Так для боксера, который все свои бои побеждал нокаутом, с какого-то момента победить просто по очкам или разочек проиграть становится немыслимым позором.
Разумеется, в своем рвении Фрэнни Бойл засудил немало невинных людей – практически из интереса. Если подсудимый явно не виновен, это не повод согласиться с оправданием, а просто более сложный случай, который требует удвоенной работы.
Годы депрессии и пьянства положили конец блестящей карьере. Но теперь, когда Фрэнни Бойл начал рассказывать, я мог убедиться, что его художественный талант не пропал. Великолепный рассказчик, он умел вжиться в других людей и домыслить то, чего не видел и не слышал. Однако то, что замечательно для писателя или для светского льва, далеко не всегда хорошо в суде, перед присяжными, где фантазия даже в мелких деталях должна караться как юридическая безграмотность.
Конечно, я не запомнил его рассказ дословно. Передаю в общем и целом. История правдива, хотя многие подробности Фрэнни Бойл явно придумал для закругленности повествования.
* * *
Двадцатое марта 1977 года. Четыре утра.
Фрэнк Фазуло не хотел умирать, цеплялся за жизнь до последнего.
Левым локтем он обнял двутавровую балку и прижался к ней так, что ребра ныли. Здесь, на нижнем уровне Тобин-бриджа – моста через Мистик-Ривер, – ветер был почти штормовой силы, и мороз чувствовался вдвойне. Проклятый ветер норовил смахнуть Фрэнка как муху с жердочки. Да только Фазуло, к сожалению, не муха – летать не умеет.

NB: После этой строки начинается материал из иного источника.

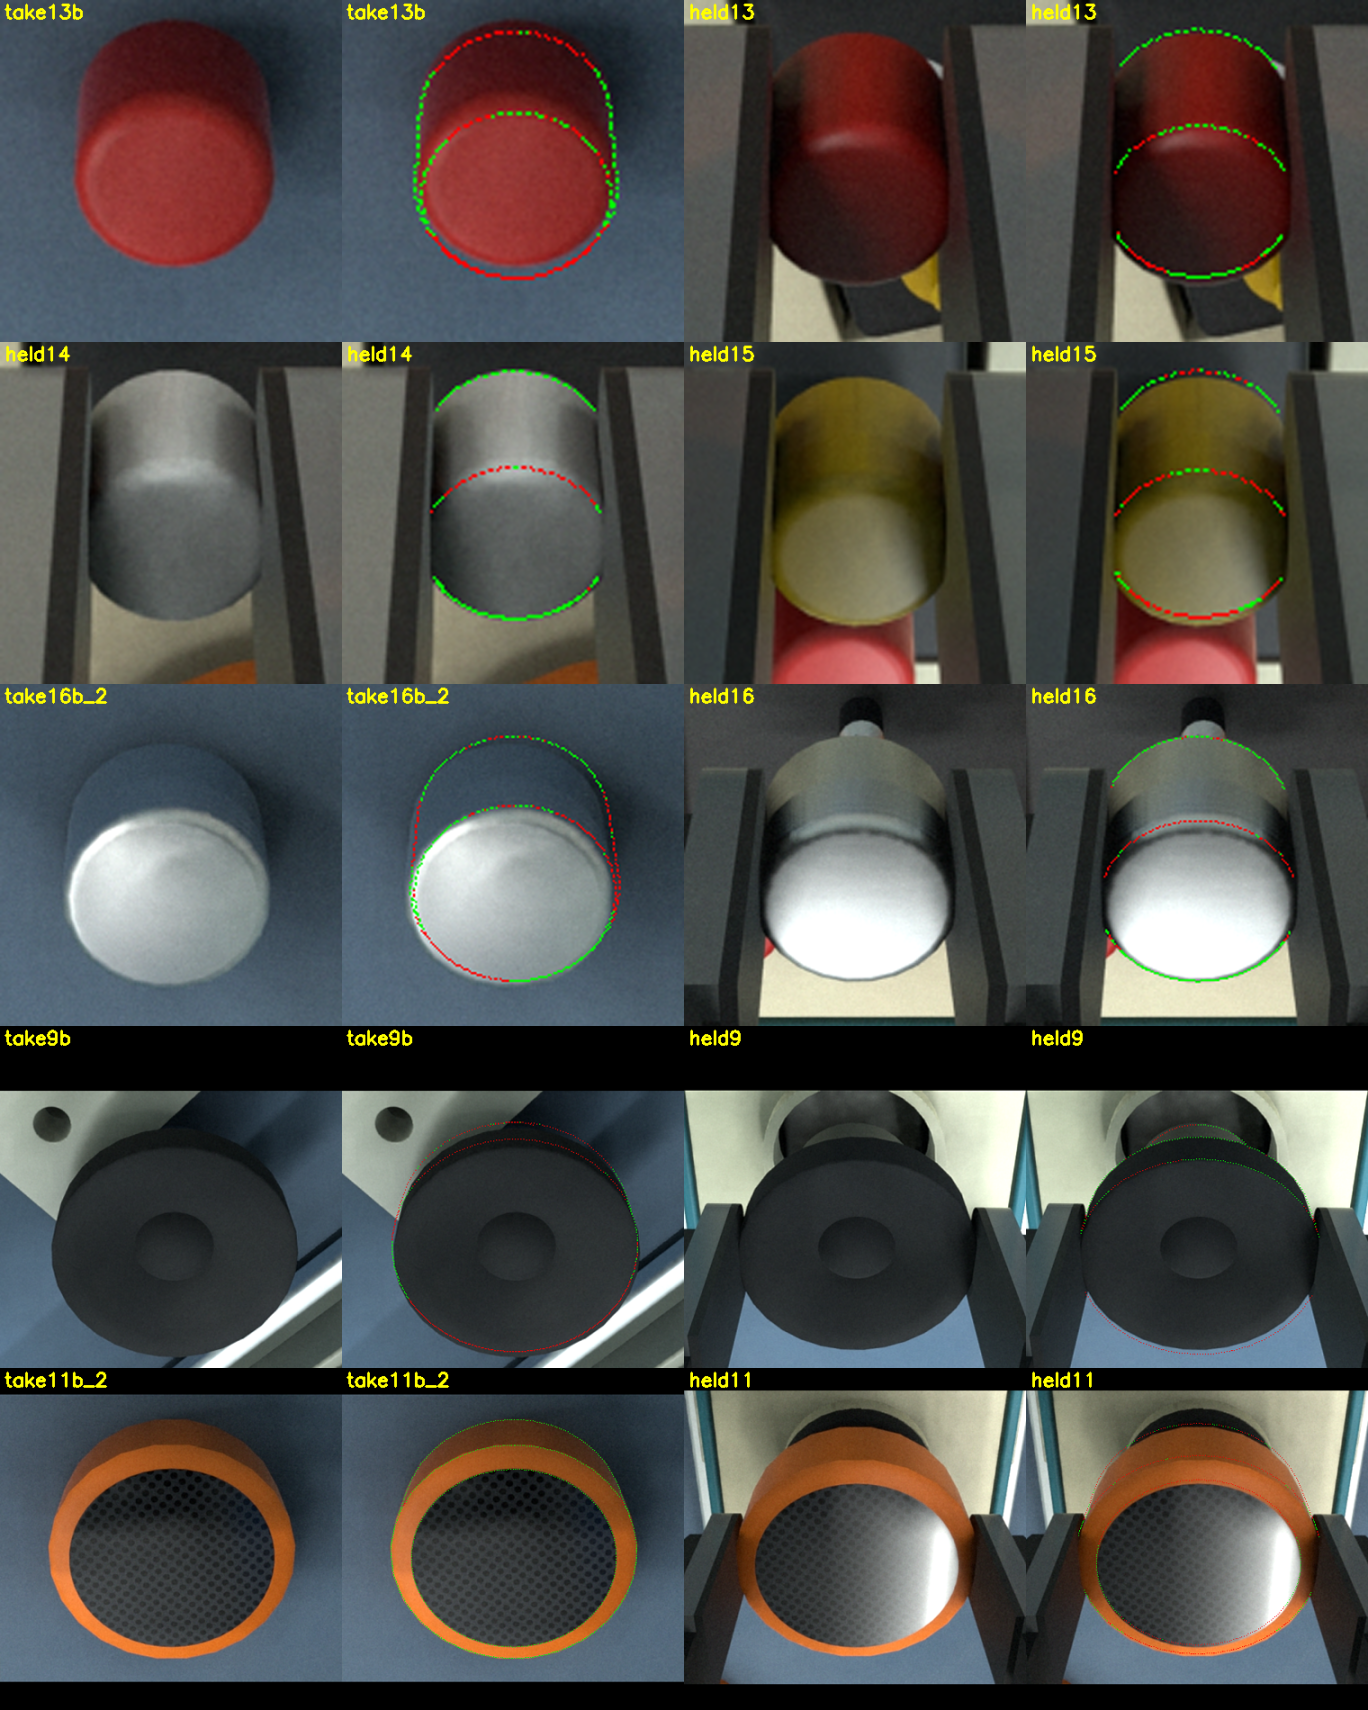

Фазуло мороза не чувствовал, но держаться голыми руками за металлические балки было невозможно. Руки хоть и не примерзали, однако немели за считанные секунды.
Дело было дерьмо. Прыгать вниз – никакой охоты. А вернуться – хрен теперь вернешься! Обратного пути нету. Чтоб вам всем в аду гореть, копам сраным!
– Я не могу! – заорал Фазуло. – Я не могу, так вашу перетак!
– Тебе выбирать, Фрэнки, – донеслось в ответ.
Сволочь, стоит в безопасном месте и бухтит: «Тебе выбирать, Фрэнки!» Ты бы мне раньше попался, я в тебе говорилку свинцом залил!
Ноги Фазуло дрожали, вот-вот подломятся. Все мускулы ныли от напряжения.
– Я слезаю! – заорал он. Хотя вряд ли у него хватило бы сил вернуться – если бы ему вдруг позволили вернуться.
– Твой выбор, Фрэнки.
– Ничего ты мне не сделаешь!
Молчание.
– Я возвращаюсь!
– Фрэнки, это не по правилам. Я тебе дал поблажку. Я человек не злой. Я тебя не заставил на прощание сосать мой член. Я даю тебе выбор, а ты ругаешься.
– Гнида!
– Тот полицейский был не просто коп. Он был моим другом. А ведь ты даже имени его не знаешь. Ты знаешь, как звали моего друга, которого ты убил?
– Н-нет!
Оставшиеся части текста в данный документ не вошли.